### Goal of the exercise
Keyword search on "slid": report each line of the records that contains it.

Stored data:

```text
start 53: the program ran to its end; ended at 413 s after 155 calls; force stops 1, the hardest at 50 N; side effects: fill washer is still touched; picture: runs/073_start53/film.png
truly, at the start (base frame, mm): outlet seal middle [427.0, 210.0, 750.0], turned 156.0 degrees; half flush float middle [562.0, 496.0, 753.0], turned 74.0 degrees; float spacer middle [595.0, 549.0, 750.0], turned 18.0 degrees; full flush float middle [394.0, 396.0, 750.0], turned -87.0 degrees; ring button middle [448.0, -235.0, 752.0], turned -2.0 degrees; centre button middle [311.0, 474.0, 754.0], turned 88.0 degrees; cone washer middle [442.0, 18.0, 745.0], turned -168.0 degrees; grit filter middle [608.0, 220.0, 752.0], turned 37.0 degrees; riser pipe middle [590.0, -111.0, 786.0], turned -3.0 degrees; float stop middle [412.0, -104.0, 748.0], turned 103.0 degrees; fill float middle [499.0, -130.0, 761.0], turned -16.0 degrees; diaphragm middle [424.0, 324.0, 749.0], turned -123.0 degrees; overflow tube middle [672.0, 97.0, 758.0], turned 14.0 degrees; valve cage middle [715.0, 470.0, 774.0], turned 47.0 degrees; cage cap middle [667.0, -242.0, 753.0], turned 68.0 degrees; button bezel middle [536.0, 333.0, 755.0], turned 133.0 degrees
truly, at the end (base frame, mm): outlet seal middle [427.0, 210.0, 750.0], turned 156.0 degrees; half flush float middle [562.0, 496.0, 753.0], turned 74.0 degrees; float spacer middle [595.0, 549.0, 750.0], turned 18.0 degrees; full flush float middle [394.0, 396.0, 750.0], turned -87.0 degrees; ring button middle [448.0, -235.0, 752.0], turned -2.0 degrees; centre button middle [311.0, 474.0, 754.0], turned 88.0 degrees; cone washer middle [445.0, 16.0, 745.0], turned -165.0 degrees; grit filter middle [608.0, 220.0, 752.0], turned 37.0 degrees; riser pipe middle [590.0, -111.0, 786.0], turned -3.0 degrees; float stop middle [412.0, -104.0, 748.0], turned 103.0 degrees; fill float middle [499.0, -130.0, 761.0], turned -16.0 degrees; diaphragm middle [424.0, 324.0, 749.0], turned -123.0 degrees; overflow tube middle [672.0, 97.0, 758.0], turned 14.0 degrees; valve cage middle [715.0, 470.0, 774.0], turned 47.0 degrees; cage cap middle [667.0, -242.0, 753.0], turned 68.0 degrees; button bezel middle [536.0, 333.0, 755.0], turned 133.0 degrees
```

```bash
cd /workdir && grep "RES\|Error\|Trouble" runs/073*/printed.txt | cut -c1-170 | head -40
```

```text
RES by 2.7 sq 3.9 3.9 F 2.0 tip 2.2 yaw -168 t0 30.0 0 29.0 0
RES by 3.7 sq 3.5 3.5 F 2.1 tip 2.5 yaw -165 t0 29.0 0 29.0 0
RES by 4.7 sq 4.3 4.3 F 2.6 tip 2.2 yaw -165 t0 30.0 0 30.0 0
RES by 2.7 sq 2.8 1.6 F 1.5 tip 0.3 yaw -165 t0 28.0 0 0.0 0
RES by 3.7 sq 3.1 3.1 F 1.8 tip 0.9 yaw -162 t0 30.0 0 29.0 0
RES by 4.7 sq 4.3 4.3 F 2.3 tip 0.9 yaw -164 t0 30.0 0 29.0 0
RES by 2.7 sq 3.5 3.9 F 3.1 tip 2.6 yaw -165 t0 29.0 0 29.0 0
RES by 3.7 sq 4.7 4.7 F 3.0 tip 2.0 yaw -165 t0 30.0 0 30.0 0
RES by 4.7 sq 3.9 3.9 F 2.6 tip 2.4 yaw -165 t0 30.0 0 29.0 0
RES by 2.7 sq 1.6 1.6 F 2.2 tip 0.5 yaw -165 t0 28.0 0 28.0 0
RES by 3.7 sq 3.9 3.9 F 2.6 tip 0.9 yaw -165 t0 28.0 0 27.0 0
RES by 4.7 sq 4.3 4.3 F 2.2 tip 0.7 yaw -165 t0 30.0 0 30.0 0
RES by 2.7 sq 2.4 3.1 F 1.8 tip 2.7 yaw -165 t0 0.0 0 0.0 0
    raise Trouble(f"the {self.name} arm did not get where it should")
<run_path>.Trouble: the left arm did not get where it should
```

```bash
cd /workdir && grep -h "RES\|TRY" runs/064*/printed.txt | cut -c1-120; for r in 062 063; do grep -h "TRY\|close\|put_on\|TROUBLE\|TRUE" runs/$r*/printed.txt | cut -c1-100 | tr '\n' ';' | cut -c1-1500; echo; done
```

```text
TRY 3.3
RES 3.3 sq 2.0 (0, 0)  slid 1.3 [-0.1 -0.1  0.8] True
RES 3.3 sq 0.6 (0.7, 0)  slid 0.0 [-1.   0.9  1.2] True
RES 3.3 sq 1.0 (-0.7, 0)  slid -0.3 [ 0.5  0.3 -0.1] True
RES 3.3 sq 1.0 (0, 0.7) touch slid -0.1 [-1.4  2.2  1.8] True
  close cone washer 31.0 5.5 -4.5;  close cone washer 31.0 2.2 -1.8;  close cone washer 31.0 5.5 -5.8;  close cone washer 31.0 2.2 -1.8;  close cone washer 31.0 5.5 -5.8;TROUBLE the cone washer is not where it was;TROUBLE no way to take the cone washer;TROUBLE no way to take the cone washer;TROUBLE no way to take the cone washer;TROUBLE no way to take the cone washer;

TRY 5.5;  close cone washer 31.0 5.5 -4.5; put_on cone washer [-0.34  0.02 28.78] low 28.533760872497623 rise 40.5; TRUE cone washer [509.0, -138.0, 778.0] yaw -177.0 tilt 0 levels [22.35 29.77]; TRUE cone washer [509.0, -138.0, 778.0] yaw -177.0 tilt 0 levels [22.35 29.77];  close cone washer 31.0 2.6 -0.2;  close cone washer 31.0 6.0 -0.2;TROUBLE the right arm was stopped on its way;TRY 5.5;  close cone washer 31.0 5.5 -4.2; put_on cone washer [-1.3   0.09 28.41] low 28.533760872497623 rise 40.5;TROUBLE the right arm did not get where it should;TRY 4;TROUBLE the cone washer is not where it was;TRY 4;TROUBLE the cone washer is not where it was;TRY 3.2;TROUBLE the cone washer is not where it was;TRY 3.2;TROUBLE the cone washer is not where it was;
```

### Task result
RES 3.3 sq 2.0 (0, 0)  slid 1.3 [-0.1 -0.1  0.8] True
RES 3.3 sq 0.6 (0.7, 0)  slid 0.0 [-1.   0.9  1.2] True
RES 3.3 sq 1.0 (-0.7, 0)  slid -0.3 [ 0.5  0.3 -0.1] True
RES 3.3 sq 1.0 (0, 0.7) touch slid -0.1 [-1.4  2.2  1.8] True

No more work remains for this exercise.